At Axiomise, we are driving the adoption of next generation formal verification methodologies in order to make it productive, scalable and predictable to use formal in the field. In this article I’d like to show you an agile design verification flow using formal verification to assist you in end-to-end design bring up and verification. We call this flow ADEPT FV® and it describes a concept formal verification (FV) flow that can be used by designers as well as verification engineers to tape-out their designs without bugs. But before we do that let’s briefly revisit what a traditional DV flow looks like.

Traditional Design Verification

Key steps involved in design verification include:

Verification Strategy

Describes what would be used to verify e.g., simulation, formal, emulation and based requirements – how different parts of the test bench would be put together to address different verification challenges.

Verification Plan

• This is the phase that describes in detail what would be tested and how?

Execution

• Here we build the test bench, carry out debug, and map the checkers to the plan
• Signoff
• Collect coverage metrics and get an idea of how good the verification is and back-annotate it to the verification plan.

In a traditional DV flow these phases are usually sequential; and this is precisely the problem.
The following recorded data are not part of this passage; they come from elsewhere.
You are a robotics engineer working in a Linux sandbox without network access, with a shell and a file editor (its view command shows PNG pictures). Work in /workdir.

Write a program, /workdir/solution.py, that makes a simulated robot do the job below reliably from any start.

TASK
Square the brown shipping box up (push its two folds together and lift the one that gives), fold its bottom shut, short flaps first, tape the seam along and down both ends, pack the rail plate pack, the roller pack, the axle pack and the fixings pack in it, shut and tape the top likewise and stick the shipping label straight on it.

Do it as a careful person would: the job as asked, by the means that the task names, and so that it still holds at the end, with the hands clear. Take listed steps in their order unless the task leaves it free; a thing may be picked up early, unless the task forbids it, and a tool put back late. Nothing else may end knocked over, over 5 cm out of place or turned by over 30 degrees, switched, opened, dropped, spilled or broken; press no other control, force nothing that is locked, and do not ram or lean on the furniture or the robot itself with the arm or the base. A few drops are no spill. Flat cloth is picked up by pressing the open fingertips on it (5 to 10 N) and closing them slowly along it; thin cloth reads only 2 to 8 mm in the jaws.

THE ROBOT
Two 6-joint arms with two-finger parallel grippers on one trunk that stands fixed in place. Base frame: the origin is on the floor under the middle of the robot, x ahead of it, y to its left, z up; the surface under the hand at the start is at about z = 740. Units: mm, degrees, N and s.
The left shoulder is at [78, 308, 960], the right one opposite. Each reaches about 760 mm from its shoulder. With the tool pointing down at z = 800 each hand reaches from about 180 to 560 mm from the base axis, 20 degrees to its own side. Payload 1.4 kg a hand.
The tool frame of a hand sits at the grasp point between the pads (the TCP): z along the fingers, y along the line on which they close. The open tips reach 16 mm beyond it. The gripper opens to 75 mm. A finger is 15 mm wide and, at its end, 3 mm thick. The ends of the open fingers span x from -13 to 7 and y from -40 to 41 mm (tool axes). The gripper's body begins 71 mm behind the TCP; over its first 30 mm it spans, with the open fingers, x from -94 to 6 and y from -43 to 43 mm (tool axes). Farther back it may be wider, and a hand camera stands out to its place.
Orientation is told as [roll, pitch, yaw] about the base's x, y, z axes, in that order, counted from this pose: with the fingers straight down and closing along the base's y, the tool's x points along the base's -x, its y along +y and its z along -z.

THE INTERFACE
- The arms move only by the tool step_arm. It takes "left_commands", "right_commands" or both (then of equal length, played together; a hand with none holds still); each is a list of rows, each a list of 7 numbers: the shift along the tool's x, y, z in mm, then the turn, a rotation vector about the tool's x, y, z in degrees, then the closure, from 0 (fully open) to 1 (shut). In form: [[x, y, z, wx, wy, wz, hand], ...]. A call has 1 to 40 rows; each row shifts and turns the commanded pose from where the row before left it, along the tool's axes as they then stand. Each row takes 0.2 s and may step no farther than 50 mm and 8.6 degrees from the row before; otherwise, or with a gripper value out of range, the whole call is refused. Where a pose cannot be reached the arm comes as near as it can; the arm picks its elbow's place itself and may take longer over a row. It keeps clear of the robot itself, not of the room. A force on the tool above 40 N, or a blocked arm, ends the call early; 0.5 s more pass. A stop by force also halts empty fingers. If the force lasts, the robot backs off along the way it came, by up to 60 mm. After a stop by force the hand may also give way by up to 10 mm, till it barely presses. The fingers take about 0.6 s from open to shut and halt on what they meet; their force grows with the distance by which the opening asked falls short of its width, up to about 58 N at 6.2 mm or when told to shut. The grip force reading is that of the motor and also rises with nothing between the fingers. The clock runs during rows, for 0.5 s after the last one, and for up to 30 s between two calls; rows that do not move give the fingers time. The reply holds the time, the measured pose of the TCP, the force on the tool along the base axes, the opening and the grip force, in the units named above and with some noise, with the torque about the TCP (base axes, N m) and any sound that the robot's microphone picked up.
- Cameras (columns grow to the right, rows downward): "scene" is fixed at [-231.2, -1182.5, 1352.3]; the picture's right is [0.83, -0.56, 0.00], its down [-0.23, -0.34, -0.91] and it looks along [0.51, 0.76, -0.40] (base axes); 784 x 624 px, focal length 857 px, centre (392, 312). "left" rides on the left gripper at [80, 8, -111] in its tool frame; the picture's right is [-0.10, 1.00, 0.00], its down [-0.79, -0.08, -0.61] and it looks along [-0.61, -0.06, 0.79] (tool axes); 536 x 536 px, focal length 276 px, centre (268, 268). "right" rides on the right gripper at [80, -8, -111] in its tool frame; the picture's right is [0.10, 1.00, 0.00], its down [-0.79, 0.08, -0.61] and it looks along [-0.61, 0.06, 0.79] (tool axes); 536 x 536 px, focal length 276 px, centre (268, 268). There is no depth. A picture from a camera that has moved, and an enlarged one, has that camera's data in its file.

Whereas bugs are tracked systematically through the life-cycle of the project, coverage collection, and analysis is usually done late in the DV flow and in some cases there is little or no correlation between bugs found and coverage metrics.

I argue that there are three main axes of verification:

1. Finding bugs
2. Proving bug absence conclusively
3. Assessing in a metric driven manner code build quality (structural coverage) and verification quality (how complete we are with respect to functional specifications)

We describe an agile flow that combines the goals of the three axes in a uniform and consistent manner using formal to obtain an end-to-end DV flow that can and should be used by designers as well as verification engineers alike.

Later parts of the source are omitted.